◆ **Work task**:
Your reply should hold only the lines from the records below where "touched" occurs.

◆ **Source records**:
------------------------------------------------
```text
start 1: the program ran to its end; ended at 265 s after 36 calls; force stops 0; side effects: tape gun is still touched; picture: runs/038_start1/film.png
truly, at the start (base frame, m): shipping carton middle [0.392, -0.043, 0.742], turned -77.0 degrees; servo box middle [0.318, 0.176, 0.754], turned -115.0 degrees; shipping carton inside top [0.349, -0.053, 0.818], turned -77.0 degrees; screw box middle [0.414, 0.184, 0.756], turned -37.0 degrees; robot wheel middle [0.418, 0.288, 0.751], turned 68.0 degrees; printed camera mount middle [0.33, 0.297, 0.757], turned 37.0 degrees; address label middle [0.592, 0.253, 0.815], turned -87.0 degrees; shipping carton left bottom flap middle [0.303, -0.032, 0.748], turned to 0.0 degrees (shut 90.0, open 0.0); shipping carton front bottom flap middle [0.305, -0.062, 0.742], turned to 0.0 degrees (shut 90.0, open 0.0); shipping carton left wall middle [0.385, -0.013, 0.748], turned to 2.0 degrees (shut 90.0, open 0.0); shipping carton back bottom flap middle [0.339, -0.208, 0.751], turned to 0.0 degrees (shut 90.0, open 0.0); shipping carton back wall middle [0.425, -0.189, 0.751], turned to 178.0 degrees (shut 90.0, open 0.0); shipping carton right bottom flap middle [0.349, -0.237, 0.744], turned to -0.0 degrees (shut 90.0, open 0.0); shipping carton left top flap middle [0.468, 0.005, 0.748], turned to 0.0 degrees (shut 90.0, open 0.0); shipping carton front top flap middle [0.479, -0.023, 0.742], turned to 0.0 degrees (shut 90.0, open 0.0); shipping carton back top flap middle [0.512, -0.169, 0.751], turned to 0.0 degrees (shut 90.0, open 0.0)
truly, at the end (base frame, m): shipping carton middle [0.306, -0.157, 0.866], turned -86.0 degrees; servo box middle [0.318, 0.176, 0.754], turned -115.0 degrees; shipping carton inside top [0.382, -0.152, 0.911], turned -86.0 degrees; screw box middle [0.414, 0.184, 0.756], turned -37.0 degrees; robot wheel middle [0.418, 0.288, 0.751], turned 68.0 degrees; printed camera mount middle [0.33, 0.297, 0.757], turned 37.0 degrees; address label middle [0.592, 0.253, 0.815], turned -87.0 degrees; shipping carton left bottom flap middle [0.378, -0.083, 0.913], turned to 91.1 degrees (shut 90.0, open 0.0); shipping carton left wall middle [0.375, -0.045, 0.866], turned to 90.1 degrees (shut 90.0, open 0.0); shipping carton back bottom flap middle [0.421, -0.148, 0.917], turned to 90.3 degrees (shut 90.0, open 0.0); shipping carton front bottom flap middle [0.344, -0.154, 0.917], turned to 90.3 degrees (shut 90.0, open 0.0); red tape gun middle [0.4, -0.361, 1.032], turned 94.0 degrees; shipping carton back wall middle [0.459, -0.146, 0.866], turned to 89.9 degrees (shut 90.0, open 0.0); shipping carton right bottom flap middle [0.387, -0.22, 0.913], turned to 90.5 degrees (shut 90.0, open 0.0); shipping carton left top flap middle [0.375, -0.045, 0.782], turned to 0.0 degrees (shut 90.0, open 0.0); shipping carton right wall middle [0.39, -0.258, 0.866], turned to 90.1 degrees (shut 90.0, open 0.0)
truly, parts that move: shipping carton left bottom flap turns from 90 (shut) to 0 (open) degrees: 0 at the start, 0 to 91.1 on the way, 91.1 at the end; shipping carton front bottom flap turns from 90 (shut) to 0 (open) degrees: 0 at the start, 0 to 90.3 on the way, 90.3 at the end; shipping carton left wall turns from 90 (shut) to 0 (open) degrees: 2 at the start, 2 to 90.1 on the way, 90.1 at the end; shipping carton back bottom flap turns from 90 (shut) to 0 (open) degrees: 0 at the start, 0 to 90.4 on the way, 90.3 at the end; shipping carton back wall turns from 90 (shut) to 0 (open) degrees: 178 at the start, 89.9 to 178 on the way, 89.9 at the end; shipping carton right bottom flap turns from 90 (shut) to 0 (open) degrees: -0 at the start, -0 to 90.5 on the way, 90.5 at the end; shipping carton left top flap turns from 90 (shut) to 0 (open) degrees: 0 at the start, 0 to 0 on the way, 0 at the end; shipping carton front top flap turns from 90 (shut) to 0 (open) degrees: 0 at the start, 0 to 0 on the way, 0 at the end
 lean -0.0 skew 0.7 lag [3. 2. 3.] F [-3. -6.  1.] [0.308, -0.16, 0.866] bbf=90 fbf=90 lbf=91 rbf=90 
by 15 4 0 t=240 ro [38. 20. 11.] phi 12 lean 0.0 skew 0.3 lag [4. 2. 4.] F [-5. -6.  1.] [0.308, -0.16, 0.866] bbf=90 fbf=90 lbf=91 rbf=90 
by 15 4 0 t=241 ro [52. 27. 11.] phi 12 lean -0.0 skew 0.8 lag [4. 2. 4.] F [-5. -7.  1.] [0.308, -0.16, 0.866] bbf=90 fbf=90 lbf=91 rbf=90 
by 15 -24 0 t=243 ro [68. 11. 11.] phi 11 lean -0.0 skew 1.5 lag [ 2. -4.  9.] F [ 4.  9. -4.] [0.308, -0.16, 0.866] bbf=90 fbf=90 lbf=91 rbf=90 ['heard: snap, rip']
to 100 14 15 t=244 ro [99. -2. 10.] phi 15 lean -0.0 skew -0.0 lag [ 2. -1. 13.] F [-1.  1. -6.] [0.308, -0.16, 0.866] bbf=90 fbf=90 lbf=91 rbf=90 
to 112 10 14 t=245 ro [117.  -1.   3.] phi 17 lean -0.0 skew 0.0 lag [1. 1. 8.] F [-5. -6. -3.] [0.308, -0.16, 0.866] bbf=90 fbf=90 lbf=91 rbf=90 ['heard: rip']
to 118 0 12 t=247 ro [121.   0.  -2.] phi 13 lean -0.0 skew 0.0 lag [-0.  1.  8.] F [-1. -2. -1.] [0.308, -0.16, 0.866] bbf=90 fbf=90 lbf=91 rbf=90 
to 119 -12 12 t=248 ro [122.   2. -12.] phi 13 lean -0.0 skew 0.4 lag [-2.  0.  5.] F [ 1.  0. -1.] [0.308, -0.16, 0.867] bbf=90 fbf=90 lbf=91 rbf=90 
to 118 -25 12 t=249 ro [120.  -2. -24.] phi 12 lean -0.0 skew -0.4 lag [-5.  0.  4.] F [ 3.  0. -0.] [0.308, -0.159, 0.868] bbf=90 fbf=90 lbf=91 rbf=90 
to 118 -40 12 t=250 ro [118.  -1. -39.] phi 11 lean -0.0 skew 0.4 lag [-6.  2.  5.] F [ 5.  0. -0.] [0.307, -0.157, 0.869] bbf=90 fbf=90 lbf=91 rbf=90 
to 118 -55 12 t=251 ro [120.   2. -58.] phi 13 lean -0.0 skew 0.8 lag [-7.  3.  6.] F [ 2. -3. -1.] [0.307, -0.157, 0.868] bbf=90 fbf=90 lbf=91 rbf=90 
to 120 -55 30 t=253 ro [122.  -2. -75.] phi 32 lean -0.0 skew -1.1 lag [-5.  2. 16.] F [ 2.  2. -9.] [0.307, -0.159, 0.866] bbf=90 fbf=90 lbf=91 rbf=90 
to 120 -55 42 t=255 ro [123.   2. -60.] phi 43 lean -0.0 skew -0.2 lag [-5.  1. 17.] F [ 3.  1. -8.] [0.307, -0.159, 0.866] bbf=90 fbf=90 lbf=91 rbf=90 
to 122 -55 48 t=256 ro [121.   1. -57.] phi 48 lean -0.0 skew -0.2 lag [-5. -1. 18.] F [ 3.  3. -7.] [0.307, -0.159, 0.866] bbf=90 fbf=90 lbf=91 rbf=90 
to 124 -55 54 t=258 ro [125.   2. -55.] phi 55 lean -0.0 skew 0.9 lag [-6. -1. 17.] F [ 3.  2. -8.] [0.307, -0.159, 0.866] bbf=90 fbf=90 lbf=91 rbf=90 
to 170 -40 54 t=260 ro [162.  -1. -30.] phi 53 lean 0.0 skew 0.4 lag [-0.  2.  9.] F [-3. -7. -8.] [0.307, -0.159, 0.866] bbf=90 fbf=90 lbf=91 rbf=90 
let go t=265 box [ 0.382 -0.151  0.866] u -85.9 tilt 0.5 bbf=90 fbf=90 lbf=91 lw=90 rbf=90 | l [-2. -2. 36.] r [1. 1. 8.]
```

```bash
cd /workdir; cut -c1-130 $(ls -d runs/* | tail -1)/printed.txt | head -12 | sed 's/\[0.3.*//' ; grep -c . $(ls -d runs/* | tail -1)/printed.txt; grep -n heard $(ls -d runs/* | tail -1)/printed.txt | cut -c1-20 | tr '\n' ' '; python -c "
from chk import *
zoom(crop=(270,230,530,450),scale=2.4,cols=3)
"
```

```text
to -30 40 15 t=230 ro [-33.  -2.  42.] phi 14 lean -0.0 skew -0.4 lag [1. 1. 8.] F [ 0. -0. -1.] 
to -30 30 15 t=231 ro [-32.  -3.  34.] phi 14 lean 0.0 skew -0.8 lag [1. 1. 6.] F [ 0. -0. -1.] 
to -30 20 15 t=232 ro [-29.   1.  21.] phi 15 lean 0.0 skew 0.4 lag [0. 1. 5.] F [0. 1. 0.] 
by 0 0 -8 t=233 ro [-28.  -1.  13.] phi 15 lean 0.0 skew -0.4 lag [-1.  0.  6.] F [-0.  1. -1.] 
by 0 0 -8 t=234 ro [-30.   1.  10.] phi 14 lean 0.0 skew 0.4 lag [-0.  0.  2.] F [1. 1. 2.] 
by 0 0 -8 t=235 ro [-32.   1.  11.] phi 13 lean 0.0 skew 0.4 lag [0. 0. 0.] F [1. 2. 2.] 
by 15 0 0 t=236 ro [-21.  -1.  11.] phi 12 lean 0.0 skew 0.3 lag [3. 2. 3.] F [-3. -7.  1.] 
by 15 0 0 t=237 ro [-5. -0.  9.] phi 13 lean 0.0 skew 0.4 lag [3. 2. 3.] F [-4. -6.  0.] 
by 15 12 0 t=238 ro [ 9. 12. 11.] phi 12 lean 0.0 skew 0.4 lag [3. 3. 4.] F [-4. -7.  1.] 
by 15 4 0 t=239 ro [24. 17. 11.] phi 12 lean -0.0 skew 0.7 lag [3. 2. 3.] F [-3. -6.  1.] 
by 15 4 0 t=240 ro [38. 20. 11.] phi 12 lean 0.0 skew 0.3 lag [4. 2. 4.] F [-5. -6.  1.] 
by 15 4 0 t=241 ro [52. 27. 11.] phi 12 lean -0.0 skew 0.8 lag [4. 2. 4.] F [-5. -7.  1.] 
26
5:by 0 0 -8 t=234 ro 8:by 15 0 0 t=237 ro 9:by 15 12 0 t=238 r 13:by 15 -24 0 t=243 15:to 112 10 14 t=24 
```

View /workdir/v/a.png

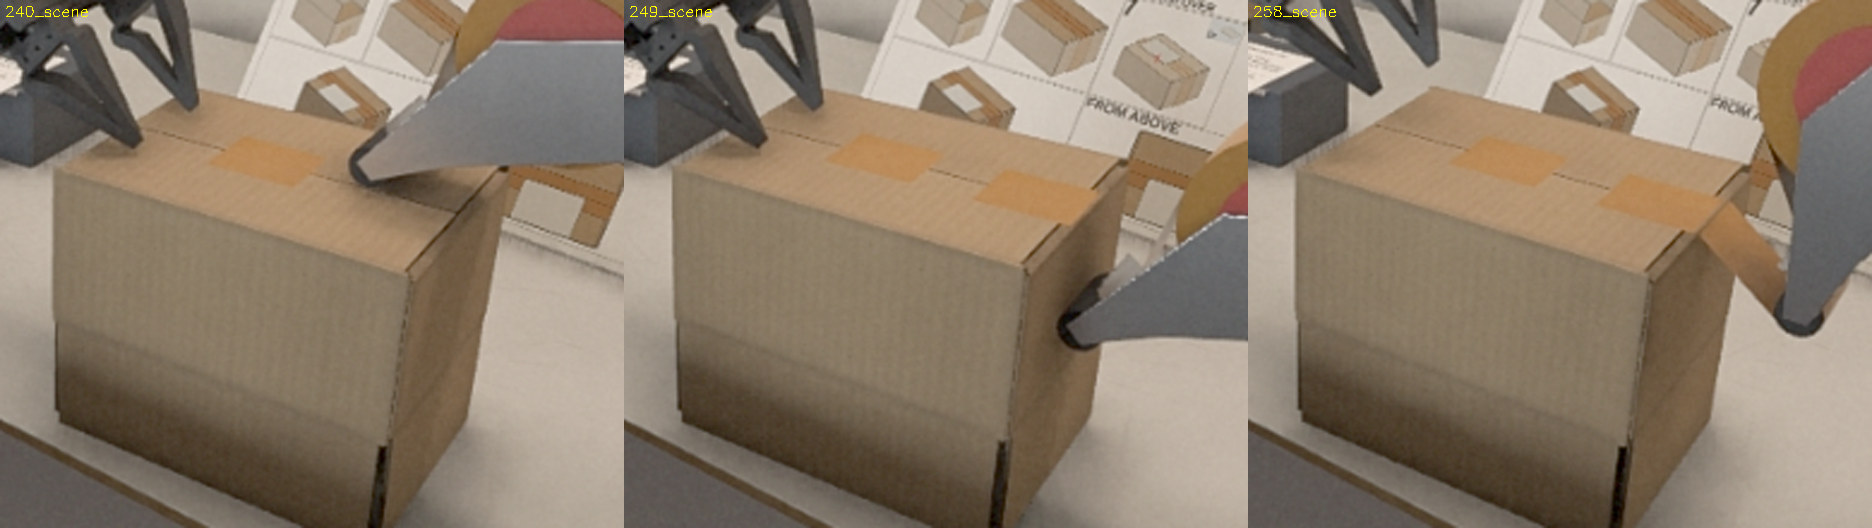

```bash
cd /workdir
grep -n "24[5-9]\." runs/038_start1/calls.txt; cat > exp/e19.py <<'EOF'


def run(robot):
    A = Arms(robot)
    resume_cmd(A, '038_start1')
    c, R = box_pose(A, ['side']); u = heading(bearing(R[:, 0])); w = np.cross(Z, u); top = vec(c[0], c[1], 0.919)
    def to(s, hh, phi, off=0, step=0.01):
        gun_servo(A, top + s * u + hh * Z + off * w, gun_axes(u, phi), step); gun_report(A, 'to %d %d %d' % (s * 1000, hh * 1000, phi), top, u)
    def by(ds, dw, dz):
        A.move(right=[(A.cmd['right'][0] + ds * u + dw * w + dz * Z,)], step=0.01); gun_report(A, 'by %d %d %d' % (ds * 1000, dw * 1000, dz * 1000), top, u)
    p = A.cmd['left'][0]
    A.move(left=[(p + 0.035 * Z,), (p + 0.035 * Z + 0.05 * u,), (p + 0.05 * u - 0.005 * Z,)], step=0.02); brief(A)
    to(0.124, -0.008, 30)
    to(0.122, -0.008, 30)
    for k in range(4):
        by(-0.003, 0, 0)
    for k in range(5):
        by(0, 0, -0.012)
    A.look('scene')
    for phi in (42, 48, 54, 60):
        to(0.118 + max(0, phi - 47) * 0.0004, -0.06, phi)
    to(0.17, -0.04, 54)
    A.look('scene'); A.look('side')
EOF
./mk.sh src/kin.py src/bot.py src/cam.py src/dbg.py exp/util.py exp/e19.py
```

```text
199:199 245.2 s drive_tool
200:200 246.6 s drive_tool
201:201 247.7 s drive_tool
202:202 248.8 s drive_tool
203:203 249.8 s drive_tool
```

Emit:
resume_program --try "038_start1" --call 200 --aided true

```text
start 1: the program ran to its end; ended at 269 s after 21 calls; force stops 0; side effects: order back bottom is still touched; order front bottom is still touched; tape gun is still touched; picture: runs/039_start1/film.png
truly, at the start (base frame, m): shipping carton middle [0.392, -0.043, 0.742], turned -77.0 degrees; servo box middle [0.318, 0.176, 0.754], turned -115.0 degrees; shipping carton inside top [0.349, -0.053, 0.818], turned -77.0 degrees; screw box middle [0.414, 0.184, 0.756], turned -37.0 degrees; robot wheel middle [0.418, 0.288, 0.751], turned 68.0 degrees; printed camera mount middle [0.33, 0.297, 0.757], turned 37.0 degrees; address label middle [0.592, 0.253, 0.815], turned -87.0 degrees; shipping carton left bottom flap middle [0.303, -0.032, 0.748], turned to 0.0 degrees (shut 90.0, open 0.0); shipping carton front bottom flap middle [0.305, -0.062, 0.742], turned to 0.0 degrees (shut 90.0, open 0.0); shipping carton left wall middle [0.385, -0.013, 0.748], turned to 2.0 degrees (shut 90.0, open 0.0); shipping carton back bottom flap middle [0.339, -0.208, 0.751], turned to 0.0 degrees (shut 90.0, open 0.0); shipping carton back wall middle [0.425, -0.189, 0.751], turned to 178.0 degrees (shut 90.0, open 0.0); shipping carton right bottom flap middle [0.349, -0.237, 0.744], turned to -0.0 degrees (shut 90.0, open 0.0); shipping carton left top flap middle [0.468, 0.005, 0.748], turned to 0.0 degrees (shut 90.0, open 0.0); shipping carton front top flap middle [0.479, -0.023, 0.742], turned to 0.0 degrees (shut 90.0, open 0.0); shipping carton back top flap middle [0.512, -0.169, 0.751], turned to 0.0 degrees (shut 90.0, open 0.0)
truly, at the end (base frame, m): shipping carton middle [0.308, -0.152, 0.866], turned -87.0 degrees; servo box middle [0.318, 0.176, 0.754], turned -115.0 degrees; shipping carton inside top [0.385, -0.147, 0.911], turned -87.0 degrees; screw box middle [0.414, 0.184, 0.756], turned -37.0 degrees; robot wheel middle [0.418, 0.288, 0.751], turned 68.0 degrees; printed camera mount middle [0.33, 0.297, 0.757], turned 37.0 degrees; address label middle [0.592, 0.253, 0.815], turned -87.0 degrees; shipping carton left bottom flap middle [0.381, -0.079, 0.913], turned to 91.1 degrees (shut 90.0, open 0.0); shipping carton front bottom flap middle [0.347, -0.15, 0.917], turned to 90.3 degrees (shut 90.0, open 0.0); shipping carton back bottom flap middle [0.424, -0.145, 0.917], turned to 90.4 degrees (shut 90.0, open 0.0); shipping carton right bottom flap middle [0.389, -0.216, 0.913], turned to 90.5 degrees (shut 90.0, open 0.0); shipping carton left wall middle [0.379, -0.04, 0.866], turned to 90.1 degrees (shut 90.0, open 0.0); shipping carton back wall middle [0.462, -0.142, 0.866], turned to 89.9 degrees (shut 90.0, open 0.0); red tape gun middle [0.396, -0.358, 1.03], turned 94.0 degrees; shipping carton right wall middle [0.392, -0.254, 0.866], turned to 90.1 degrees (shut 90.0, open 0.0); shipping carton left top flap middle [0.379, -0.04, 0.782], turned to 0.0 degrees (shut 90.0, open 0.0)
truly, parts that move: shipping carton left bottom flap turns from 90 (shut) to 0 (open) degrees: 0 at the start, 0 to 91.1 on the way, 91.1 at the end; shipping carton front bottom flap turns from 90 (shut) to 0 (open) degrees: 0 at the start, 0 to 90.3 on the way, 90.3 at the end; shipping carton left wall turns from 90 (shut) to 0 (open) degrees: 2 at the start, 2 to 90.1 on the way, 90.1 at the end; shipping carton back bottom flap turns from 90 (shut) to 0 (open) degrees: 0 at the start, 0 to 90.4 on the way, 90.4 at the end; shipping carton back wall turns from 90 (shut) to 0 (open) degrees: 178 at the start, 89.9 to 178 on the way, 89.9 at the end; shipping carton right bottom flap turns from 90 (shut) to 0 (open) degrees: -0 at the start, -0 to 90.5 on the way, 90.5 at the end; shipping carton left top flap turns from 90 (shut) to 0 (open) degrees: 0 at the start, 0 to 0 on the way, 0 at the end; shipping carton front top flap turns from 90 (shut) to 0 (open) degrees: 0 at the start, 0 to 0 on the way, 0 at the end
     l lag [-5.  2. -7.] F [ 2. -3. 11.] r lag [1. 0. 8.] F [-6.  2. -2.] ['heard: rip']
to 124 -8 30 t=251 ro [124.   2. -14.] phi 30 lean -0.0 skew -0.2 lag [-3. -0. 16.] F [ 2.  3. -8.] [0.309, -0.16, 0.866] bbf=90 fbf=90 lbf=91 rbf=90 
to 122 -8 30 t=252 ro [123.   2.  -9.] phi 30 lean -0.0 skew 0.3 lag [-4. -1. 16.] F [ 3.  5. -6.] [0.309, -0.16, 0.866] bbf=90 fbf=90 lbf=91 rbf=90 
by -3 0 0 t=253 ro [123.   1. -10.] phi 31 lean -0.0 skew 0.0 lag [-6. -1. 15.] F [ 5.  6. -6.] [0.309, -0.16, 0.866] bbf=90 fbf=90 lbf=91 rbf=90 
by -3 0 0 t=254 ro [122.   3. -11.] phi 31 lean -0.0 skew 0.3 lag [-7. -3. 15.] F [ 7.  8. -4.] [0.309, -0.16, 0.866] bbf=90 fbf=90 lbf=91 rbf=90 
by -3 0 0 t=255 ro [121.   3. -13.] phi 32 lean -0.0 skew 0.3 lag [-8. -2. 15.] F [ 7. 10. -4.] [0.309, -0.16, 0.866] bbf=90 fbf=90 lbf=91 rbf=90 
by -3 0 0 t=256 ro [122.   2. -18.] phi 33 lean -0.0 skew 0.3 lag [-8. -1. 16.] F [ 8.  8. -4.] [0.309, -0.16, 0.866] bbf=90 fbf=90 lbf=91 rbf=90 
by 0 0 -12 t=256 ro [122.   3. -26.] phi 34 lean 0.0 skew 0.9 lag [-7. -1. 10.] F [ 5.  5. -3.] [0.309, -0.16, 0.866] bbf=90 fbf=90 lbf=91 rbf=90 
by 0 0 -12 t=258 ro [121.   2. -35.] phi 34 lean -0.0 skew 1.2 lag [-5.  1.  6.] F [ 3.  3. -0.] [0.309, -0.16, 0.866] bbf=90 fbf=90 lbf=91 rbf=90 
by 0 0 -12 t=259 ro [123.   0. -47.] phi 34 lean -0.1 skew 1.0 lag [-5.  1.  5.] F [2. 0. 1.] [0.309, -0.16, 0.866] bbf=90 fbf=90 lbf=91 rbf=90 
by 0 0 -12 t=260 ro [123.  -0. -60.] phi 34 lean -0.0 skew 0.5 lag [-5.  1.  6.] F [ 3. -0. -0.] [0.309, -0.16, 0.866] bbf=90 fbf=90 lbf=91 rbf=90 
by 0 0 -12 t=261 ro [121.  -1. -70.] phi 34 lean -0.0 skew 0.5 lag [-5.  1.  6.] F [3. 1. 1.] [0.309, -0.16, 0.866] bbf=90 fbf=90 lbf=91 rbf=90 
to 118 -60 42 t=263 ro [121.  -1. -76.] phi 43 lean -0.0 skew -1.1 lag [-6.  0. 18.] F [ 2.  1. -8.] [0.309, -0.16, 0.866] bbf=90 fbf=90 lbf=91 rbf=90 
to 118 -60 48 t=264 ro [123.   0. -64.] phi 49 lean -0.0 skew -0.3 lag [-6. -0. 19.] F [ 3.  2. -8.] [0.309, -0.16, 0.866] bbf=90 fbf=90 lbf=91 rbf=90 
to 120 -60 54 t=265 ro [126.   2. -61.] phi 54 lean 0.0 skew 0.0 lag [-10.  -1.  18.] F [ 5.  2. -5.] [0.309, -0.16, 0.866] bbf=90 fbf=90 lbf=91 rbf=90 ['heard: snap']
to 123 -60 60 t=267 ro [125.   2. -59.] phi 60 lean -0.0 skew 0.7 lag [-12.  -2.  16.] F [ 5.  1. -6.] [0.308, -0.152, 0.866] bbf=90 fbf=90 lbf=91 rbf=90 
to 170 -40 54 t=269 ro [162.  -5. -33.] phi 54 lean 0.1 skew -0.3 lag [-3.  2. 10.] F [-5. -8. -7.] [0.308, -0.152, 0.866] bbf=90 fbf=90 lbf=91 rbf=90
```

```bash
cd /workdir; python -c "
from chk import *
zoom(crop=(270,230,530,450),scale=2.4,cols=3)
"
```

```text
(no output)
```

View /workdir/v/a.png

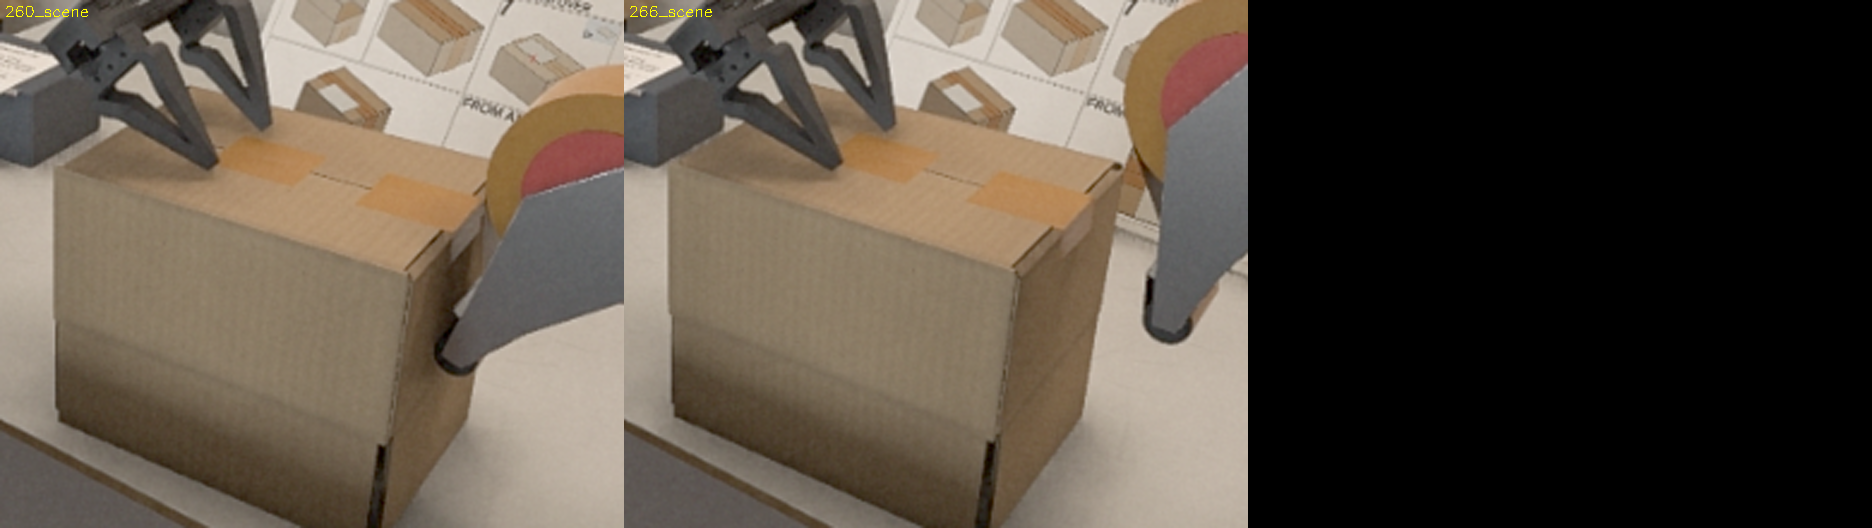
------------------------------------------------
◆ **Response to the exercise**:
start 1: the program ran to its end; ended at 265 s after 36 calls; force stops 0; side effects: tape gun is still touched; picture: runs/038_start1/film.png
start 1: the program ran to its end; ended at 269 s after 21 calls; force stops 0; side effects: order back bottom is still touched; order front bottom is still touched; tape gun is still touched; picture: runs/039_start1/film.png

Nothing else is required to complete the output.